Joke Collection Website - Cold jokes - Childhood fun 35 Lele classroom teaching
Childhood fun 35 Lele classroom teaching
I came to the chicken coop and saw that a group of chickens were busy grabbing food, which was a golden opportunity! I closed the door and swung a wooden stick at the chickens. Unfortunately, I didn't hit any of them. The chickens clucked and scattered. They flew everywhere, so I had to run around with them, chasing one and chasing the other. As a result, the bamboo basket drew water with nothing. I was sweating profusely and thought, "This can't be done. If the chickens didn't hit me, I'll be exhausted first." As soon as I lifted the stick, it jumped up and down. I was surprised and missed. It flew to a short tree. I stood under the tree and looked. It shook its wings and looked at me as if laughing at me: "You can't catch me, it's useless!" I was furious at the thought of it, and I shook the dwarf tree desperately, and the chicken stumbled and fell. I took the opportunity to give it a blow, "No! Missed! " The stick just grazed it, and a few feathers floated down, and its speed obviously became slower. I forced it into a dead corner again, and I beat it as soon as I could. Finally, everything pays off, and I beat it to the ground with a stick! I laughed and said, "I am better than you! Chickens are not as good as people. "I look like a dog, but I can't care so much. In a word, the task is completed.

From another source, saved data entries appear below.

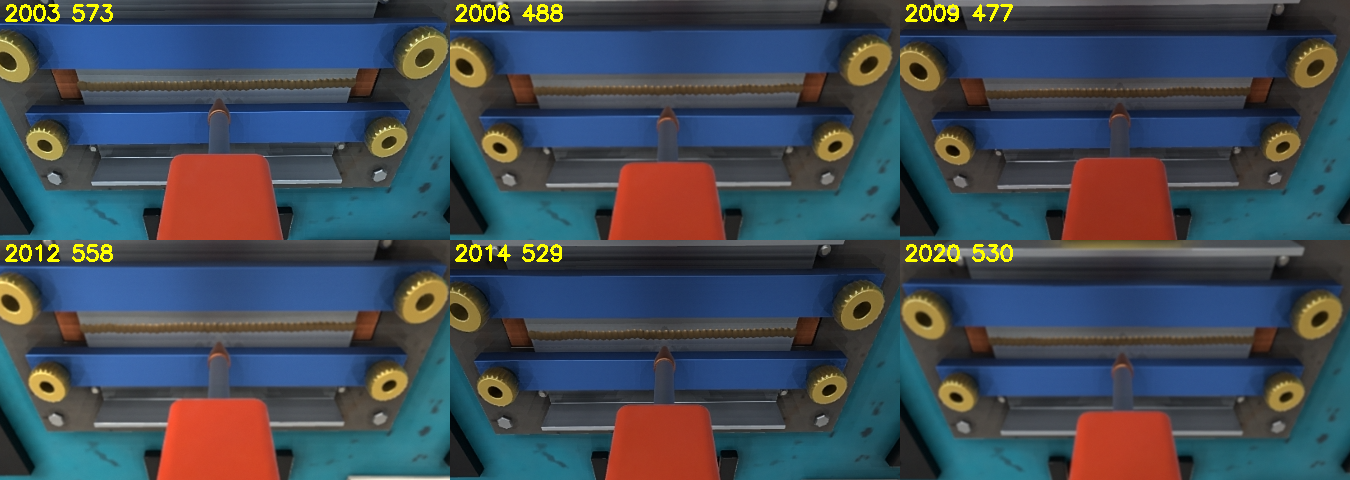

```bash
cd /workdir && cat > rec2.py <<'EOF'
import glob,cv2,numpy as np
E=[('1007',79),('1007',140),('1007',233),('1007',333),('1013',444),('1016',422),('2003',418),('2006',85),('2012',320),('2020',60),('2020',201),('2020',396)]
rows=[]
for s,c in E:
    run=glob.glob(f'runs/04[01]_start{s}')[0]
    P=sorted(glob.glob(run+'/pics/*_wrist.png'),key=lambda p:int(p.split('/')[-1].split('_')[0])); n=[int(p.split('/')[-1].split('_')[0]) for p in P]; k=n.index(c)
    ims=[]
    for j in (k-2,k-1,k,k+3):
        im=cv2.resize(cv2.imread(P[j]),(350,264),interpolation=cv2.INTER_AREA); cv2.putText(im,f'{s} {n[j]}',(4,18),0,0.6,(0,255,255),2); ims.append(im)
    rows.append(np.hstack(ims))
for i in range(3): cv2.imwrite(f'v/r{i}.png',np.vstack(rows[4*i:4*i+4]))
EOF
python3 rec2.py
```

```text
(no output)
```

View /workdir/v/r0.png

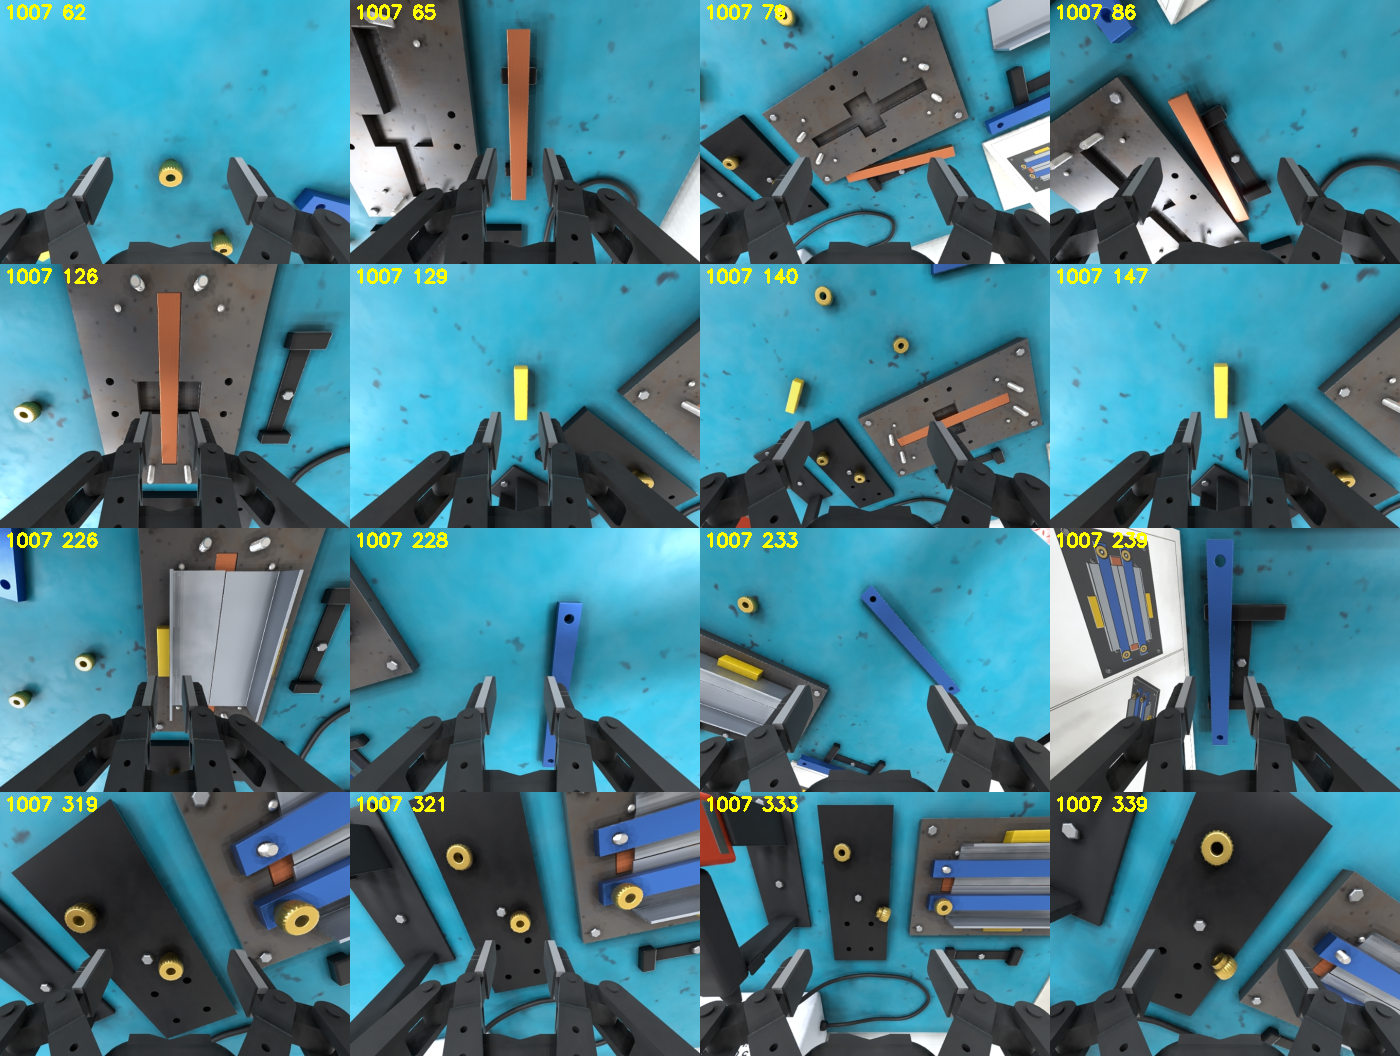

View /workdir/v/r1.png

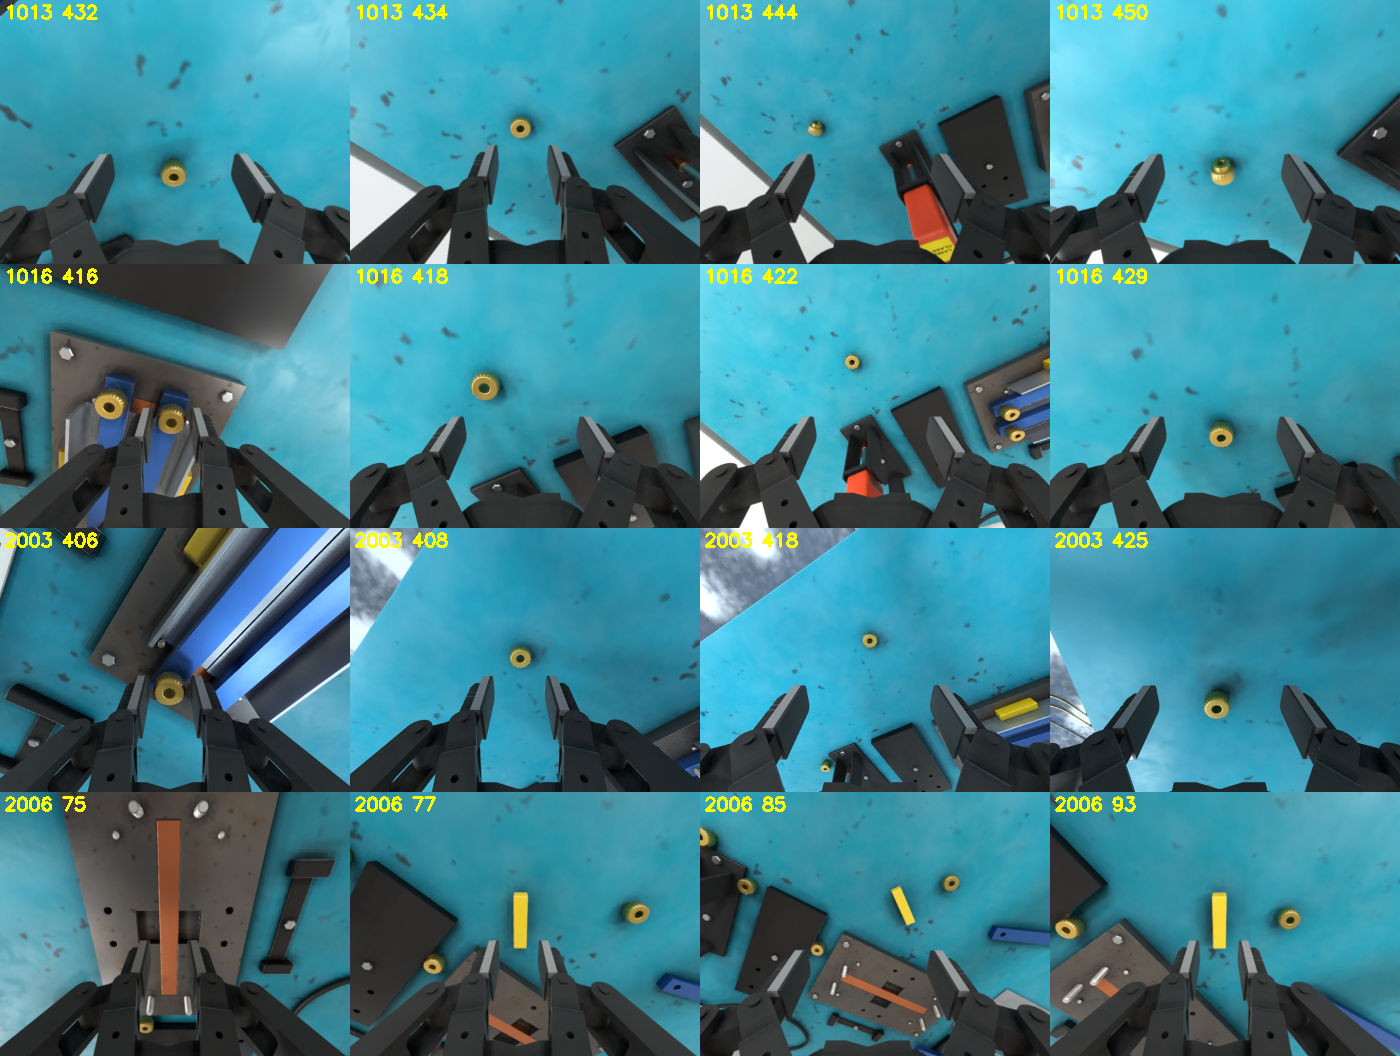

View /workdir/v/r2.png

I carried the defeated soldier with my stick and panted in front of my father. I also pretended to look and smiled:" Dad, I'm also asked to do this low-level task. It's really an anti-aircraft gun to kill mosquitoes-it's overqualified! " After that, I burst out laughing. My father looked at the dejected chicken in my hand and stared wide-eyed: "Where's the lighter? How did the lighter become a hen?" I solemnly replied: "Because my family doesn't have a turkey, so I have to take the hen as a substitute!" Dad was even more annoyed after hearing this. "I want a lighter for smoking! I'm not asking you to shoot hens! I'm really defeated by you! "
"It's not the first time anyway, what's the fuss?"
"Alas! My father and I can only eat chicken tonight. "
I still can't help laughing when I think about it now. From this incident, I understand that you should listen carefully before you do it, or you will make a big joke!